The new technology could prevent the kind of fires that have prompted recalls and bans on a wide range of battery-powered devices, from recliners and computers to navigation systems and hoverboards.
Stanford researchers have developed a thin polyethylene film that prevents a lithium-ion battery from overheating, then restarts the battery when it cools. The film is embedded with spiky nanoparticles of graphene-coated nickel. [Photo: Zheng Chen]
"People have tried different strategies to solve the problem of accidental fires in lithium-ion batteries," said Zhenan Bao, a professor of chemical engineering at Stanford. "We've designed the first battery that can be shut down and revived over repeated heating and cooling cycles without compromising performance."
Bao and her colleagues describe the new battery in a study published in the Jan. 11 issue of the new journal Nature Energy.
A typical lithium-ion battery consists of two electrodes and a liquid or gel electrolyte that carries charged particles between them. Puncturing, shorting, or overcharging the battery generates heat. If the temperature reaches about 300 F (150 C), the electrolyte could catch fire and trigger an explosion.
Several techniques have been used to prevent battery fires, such as adding flame retardants to the electrolyte. In 2014, Stanford engineer Yi Cui created a "smart" battery that provides ample warning before it gets too hot.
"Unfortunately, these techniques are irreversible, so the battery is no longer functional after it overheats," said study co-author Cui, an associate professor of materials science and engineering and of photon science. "Clearly, in spite of the many efforts made thus far, battery safety remains an important concern and requires a new approach."
To address the problem, Cui, Bao, and postdoctoral scholar Zheng Chen turned to nanotechnology. Bao recently invented a wearable sensor to monitor human body temperature. The sensor is made of a plastic material embedded with tiny particles of nickel with nanoscale spikes protruding from their surface.
For the battery experiment, the researchers coated the spiky nickel particles with graphene, an atom-thick layer of carbon, and embedded the particles in a thin film of elastic polyethylene.
"We attached the polyethylene film to one of the battery electrodes so that an electric current could flow through it," said Chen, lead author of the study. "To conduct electricity, the spiky particles have to physically touch one another. But during thermal expansion, polyethylene stretches. That causes the particles to spread apart, making the film nonconductive so that electricity can no longer flow through the battery."
When the researchers heated the battery above 160 F (70 C), the polyethylene film quickly expanded like a balloon, causing the spiky particles to separate and the battery to shut down. But when the temperature dropped back down to 160 F (70 C), the polyethylene shrank, the particles came back into contact, and the battery started generating electricity again.

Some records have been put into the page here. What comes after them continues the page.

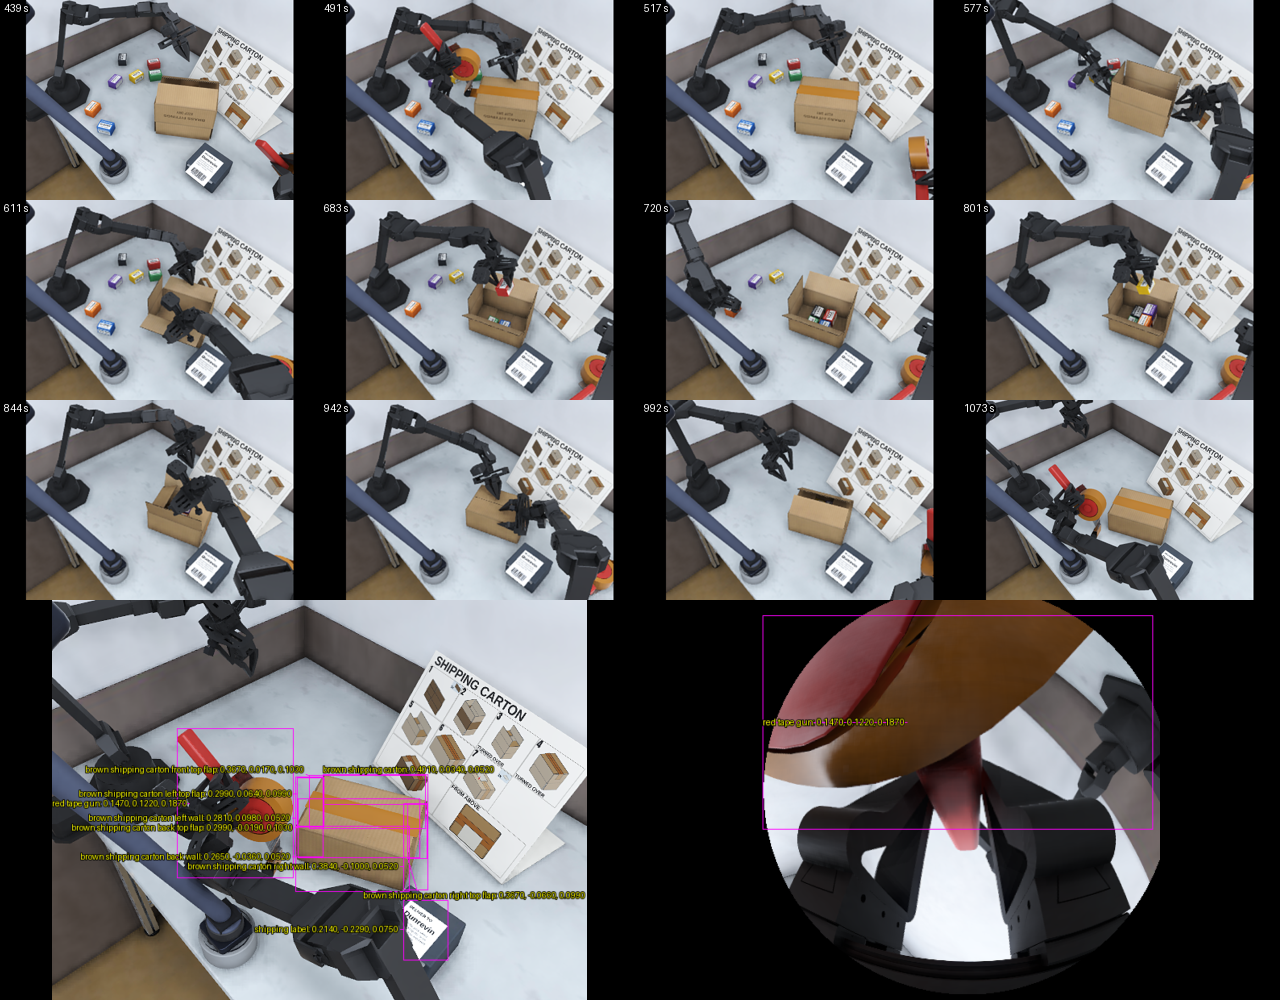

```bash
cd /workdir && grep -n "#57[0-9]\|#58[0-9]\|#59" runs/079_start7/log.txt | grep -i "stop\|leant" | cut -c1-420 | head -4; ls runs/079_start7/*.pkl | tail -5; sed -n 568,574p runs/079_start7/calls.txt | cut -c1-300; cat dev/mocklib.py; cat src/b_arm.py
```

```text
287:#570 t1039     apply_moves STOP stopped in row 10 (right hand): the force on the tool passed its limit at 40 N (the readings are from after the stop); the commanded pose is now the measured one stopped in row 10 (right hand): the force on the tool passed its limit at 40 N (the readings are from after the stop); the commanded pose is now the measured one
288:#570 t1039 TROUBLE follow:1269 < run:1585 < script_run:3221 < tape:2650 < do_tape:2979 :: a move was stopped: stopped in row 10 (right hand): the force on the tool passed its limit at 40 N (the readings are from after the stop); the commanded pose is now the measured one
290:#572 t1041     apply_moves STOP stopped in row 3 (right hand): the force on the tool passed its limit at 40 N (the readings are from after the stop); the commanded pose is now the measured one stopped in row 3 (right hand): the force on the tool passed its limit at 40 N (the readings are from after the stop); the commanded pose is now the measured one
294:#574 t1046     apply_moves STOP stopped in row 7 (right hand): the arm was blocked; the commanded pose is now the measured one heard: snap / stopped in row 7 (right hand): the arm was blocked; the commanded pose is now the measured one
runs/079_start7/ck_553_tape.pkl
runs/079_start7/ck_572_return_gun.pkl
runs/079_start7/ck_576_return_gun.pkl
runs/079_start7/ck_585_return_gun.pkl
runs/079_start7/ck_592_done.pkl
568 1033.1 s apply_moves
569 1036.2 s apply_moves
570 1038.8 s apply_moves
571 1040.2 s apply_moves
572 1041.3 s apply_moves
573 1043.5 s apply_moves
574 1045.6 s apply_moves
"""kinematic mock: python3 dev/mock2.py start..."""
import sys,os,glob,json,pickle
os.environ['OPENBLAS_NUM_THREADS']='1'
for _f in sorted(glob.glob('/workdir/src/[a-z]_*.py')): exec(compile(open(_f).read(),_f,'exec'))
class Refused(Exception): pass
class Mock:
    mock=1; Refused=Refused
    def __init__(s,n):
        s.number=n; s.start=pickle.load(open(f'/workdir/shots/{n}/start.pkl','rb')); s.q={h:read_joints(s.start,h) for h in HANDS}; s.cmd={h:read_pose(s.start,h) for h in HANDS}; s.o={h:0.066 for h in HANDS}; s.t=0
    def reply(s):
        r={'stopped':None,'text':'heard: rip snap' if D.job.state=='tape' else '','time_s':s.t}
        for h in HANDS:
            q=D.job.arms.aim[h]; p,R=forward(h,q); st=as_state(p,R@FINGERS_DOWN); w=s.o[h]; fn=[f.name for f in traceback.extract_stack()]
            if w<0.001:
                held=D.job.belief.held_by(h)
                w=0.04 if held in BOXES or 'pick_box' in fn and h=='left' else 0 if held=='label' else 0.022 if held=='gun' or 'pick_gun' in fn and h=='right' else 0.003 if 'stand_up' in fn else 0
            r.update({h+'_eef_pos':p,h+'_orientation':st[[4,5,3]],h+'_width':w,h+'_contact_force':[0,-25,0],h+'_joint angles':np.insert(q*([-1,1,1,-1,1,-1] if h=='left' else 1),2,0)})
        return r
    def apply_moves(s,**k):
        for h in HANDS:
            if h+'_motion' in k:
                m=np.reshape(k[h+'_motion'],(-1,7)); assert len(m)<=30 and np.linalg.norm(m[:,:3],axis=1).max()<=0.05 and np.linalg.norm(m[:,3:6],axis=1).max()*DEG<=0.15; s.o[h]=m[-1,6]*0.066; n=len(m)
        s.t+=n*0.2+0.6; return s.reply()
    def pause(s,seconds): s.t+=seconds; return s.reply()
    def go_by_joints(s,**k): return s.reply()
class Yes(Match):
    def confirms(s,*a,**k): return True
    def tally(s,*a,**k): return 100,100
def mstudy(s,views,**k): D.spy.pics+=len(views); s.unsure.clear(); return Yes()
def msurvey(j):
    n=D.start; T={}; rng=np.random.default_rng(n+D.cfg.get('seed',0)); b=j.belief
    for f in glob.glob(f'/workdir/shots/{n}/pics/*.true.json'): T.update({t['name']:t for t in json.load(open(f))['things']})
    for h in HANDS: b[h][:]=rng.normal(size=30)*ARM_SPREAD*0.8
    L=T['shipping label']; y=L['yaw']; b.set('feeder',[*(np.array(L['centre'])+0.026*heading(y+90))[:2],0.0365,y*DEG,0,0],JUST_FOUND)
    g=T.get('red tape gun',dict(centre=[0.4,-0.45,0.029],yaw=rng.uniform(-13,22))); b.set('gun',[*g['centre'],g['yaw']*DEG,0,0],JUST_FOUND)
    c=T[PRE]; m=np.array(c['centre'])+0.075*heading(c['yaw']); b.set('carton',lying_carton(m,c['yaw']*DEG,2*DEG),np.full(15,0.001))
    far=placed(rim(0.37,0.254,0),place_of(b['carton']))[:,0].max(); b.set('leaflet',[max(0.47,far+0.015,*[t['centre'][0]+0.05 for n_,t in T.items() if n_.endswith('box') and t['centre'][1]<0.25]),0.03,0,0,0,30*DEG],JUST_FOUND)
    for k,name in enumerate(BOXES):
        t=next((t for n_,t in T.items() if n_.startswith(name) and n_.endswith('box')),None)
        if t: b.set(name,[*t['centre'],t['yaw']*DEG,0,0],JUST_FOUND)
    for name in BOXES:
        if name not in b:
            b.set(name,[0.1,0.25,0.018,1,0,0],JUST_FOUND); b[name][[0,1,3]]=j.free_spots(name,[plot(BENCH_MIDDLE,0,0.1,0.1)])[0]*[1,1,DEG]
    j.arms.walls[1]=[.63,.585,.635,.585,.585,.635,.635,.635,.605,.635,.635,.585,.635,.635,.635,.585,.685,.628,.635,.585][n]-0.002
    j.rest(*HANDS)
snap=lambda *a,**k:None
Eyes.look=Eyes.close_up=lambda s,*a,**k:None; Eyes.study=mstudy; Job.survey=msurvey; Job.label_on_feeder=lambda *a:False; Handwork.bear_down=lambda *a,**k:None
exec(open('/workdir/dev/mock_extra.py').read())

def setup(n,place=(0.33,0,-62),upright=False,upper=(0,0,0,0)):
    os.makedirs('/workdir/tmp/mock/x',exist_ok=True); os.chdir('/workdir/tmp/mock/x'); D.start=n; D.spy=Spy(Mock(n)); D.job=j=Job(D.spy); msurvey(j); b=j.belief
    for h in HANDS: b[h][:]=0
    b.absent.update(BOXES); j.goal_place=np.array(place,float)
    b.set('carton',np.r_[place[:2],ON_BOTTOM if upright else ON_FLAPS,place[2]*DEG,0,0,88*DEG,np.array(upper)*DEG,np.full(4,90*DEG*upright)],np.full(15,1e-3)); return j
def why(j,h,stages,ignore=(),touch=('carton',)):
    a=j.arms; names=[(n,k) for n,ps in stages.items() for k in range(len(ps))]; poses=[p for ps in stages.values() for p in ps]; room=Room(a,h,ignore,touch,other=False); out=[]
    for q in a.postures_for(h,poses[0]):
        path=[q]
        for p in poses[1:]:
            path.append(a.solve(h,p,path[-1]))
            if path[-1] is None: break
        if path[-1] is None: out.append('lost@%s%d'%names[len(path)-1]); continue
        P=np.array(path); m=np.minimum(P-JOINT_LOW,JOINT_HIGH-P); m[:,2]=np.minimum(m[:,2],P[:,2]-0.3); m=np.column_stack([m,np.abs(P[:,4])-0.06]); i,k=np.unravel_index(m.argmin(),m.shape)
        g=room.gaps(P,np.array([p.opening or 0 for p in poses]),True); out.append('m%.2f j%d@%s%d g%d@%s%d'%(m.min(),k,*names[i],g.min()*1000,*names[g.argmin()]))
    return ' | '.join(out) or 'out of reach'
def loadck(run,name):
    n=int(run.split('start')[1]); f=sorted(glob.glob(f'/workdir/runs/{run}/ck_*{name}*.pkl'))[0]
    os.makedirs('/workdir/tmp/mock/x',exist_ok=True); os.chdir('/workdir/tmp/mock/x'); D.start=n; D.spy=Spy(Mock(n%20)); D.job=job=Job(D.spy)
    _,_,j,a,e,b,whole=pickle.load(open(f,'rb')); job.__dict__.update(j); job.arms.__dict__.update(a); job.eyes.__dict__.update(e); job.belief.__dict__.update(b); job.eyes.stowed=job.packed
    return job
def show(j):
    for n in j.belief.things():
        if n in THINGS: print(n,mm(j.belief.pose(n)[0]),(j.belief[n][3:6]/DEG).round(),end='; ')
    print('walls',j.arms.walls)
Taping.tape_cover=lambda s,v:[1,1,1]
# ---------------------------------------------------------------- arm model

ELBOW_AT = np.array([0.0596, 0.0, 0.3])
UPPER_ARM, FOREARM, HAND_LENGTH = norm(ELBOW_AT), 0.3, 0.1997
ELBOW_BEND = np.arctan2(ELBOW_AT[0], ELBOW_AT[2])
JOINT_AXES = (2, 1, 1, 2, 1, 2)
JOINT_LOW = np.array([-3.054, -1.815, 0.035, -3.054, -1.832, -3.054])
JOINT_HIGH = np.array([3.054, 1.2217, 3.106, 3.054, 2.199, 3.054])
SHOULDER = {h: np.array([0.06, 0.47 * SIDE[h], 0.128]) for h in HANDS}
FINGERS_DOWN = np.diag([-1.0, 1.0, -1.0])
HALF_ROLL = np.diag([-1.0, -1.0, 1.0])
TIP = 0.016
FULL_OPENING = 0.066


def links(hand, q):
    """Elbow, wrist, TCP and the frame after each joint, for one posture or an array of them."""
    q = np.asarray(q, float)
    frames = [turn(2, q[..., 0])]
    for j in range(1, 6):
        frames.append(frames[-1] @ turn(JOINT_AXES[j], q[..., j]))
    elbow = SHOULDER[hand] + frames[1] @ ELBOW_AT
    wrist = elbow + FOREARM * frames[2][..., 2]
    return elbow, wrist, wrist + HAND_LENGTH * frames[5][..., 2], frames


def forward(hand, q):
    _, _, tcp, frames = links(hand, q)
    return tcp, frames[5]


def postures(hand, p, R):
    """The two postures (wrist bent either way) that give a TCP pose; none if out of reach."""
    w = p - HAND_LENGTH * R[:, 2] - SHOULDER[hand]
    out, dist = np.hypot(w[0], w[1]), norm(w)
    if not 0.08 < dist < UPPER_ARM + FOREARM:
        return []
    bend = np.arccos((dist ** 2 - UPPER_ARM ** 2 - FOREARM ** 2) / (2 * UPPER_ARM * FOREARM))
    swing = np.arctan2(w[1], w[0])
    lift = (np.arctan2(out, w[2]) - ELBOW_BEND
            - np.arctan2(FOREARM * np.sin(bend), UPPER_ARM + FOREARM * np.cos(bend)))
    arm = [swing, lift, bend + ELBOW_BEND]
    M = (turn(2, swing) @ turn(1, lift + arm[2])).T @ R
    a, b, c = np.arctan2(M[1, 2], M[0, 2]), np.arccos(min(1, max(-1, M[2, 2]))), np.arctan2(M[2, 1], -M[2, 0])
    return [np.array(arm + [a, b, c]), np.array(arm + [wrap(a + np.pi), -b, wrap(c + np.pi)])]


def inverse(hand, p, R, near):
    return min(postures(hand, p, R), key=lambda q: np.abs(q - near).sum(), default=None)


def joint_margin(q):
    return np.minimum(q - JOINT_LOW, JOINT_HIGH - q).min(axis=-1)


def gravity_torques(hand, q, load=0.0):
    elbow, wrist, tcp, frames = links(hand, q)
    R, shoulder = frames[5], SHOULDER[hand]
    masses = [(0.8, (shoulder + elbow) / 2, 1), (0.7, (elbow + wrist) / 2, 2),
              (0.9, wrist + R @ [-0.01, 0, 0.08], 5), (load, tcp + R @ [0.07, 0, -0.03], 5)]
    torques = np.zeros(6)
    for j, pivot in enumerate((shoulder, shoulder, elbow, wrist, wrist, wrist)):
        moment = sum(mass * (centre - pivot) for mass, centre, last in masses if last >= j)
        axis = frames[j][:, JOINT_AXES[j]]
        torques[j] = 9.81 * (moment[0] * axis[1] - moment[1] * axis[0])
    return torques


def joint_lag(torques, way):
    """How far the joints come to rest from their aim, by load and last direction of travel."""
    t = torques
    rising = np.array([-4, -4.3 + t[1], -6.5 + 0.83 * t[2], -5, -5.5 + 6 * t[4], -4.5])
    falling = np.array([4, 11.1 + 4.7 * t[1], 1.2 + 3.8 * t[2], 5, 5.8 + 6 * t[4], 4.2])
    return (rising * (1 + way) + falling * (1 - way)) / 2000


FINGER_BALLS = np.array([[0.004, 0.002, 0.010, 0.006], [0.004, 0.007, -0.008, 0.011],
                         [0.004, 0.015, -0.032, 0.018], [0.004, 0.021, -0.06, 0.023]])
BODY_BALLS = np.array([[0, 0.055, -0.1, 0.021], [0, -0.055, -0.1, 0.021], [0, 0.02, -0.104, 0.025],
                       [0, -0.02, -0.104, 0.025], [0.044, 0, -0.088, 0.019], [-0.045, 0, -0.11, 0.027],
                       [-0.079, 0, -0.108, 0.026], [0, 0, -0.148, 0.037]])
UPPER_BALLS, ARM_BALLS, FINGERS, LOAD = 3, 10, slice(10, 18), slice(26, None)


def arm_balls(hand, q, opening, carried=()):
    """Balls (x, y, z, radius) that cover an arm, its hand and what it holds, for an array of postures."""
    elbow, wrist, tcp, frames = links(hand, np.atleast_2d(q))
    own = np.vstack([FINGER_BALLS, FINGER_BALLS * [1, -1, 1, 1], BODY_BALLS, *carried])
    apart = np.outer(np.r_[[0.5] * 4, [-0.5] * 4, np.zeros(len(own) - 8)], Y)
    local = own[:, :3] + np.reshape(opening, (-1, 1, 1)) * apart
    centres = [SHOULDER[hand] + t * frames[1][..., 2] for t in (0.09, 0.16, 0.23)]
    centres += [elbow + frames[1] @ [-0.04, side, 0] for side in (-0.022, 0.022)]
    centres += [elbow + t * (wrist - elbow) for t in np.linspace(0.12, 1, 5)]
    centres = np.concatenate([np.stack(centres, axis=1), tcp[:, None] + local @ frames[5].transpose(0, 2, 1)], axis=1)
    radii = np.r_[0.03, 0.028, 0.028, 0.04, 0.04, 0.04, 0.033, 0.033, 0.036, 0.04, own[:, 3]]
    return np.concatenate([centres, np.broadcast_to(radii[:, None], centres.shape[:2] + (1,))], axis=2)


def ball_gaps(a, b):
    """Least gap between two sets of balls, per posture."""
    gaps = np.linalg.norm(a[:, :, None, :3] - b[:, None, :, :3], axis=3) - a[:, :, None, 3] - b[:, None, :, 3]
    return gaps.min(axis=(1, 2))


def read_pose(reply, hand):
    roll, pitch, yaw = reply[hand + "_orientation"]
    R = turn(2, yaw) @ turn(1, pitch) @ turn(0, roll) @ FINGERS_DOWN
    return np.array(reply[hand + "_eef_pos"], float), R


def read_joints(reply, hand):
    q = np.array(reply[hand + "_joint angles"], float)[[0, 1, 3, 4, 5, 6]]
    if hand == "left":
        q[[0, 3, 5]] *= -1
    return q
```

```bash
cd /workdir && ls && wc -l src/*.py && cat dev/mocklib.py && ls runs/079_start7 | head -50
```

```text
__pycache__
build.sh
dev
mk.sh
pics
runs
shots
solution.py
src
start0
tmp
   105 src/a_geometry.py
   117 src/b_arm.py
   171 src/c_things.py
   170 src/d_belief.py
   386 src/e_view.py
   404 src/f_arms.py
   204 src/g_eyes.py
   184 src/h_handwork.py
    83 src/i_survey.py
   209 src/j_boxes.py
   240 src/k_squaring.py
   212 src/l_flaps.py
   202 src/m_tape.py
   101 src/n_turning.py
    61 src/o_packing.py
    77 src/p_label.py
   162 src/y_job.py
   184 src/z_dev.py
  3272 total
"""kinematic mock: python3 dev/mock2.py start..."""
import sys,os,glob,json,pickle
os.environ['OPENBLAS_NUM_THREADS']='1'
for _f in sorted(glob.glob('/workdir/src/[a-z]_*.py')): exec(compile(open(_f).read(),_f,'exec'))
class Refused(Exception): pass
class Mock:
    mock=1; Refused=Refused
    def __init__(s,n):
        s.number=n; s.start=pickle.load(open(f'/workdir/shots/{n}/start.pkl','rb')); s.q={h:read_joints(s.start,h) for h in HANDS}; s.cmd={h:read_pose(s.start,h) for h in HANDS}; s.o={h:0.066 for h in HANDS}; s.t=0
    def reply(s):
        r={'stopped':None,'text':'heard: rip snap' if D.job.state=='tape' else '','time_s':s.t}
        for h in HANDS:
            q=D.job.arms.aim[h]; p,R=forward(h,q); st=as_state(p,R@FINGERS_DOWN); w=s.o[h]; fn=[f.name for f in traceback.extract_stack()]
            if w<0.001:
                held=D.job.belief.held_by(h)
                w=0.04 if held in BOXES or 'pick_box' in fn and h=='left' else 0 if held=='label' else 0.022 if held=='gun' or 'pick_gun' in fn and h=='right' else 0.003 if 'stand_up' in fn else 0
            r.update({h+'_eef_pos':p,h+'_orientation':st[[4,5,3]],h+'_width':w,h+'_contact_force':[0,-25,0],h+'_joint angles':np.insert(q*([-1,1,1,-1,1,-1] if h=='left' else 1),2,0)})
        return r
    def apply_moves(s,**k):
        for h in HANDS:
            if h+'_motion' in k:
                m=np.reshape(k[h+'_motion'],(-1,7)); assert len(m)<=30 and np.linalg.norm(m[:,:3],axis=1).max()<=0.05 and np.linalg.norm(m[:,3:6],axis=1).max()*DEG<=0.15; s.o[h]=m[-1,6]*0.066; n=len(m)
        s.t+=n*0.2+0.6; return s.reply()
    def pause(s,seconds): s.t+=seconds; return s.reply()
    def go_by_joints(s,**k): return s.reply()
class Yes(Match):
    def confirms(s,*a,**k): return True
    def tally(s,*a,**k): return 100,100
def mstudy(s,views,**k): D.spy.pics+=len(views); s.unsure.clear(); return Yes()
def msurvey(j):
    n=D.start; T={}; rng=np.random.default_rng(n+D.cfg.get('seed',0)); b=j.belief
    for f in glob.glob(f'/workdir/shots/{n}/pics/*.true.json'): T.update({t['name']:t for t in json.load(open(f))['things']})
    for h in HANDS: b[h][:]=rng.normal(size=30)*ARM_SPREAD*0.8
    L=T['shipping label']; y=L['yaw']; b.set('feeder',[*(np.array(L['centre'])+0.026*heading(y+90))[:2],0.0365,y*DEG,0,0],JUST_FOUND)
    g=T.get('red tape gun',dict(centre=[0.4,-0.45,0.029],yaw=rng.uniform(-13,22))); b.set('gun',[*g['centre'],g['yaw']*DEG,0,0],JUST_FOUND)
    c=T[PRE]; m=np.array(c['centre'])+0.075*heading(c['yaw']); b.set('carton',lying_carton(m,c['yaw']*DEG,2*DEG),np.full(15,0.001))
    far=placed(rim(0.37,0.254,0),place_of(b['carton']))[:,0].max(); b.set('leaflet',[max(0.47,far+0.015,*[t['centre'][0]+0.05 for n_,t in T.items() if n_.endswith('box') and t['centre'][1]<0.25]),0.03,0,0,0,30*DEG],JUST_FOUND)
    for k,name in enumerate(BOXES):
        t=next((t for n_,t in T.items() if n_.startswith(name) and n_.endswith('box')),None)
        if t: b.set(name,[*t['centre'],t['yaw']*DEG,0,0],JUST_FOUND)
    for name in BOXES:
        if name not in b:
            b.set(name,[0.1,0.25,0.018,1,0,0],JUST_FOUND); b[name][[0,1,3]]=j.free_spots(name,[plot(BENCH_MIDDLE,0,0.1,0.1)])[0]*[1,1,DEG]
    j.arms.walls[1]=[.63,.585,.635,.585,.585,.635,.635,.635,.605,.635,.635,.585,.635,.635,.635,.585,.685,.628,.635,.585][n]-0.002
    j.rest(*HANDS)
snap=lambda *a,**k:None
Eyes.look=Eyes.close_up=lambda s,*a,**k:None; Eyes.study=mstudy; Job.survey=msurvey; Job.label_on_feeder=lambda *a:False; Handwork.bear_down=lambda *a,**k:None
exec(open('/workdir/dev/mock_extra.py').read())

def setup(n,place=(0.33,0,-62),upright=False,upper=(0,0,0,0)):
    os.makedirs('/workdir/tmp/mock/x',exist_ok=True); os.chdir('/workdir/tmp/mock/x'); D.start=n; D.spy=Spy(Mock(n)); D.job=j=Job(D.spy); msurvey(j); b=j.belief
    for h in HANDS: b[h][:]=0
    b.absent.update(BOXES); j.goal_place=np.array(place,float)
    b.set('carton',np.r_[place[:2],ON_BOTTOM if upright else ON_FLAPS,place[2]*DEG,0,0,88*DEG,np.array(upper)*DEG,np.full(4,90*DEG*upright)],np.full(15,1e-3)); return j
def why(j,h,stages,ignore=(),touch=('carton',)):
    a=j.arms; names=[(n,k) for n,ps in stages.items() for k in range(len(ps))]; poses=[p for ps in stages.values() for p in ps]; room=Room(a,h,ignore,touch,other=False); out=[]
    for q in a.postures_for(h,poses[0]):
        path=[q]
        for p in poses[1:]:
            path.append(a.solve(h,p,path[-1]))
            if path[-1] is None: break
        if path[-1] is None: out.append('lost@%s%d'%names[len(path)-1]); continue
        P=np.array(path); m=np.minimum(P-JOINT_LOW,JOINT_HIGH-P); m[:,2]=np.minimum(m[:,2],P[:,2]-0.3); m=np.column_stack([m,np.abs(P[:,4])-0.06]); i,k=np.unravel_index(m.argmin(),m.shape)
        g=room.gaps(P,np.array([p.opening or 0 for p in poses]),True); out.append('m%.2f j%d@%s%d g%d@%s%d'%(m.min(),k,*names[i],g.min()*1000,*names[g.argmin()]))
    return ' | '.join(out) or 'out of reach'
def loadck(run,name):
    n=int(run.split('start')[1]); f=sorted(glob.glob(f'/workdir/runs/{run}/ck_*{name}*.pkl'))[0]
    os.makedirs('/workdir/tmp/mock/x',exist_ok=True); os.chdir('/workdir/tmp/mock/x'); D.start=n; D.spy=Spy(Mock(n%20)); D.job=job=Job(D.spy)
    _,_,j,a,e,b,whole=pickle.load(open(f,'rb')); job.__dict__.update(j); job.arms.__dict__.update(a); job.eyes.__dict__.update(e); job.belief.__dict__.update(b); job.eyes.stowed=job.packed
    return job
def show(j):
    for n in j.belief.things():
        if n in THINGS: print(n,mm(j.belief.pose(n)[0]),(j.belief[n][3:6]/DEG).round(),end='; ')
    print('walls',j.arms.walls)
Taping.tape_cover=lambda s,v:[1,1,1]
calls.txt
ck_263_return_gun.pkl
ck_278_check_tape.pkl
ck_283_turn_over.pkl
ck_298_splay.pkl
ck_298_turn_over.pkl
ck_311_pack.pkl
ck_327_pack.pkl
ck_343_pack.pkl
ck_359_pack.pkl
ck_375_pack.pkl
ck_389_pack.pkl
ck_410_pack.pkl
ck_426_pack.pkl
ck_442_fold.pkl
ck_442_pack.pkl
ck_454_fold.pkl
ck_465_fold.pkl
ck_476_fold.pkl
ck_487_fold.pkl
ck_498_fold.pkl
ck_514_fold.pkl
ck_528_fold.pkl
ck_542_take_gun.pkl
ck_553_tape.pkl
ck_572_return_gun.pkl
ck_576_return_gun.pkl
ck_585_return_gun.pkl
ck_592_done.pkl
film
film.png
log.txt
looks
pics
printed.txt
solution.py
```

"We can even tune the temperature higher or lower depending on how many particles we put in or what type of polymer materials we choose," said Bao. "For example, we might want the battery to shut down at 50 C or 100 C."
To test the stability of the new material, the researchers repeatedly applied heat to the battery with a hot-air gun. Each time, the battery shut down when it got too hot and quickly resumed operating when the temperature cooled.
"Compared with previous approaches, our design provides a reliable, fast, reversible strategy that can achieve both high battery performance and improved safety," Cui said. "This strategy holds great promise for practical battery applications."
Other Stanford co-authors of the study are postdoctoral scholars Nan Liu, Chao Wang, Sean Andrews, and Jia Liu; and graduate students Po-Chun Hsu, Jeffrey Lopez, Yuzhang Li, and John To.
The research was supported by the SLAC National Accelerator Laboratory and the Precourt Institute for Energy at Stanford.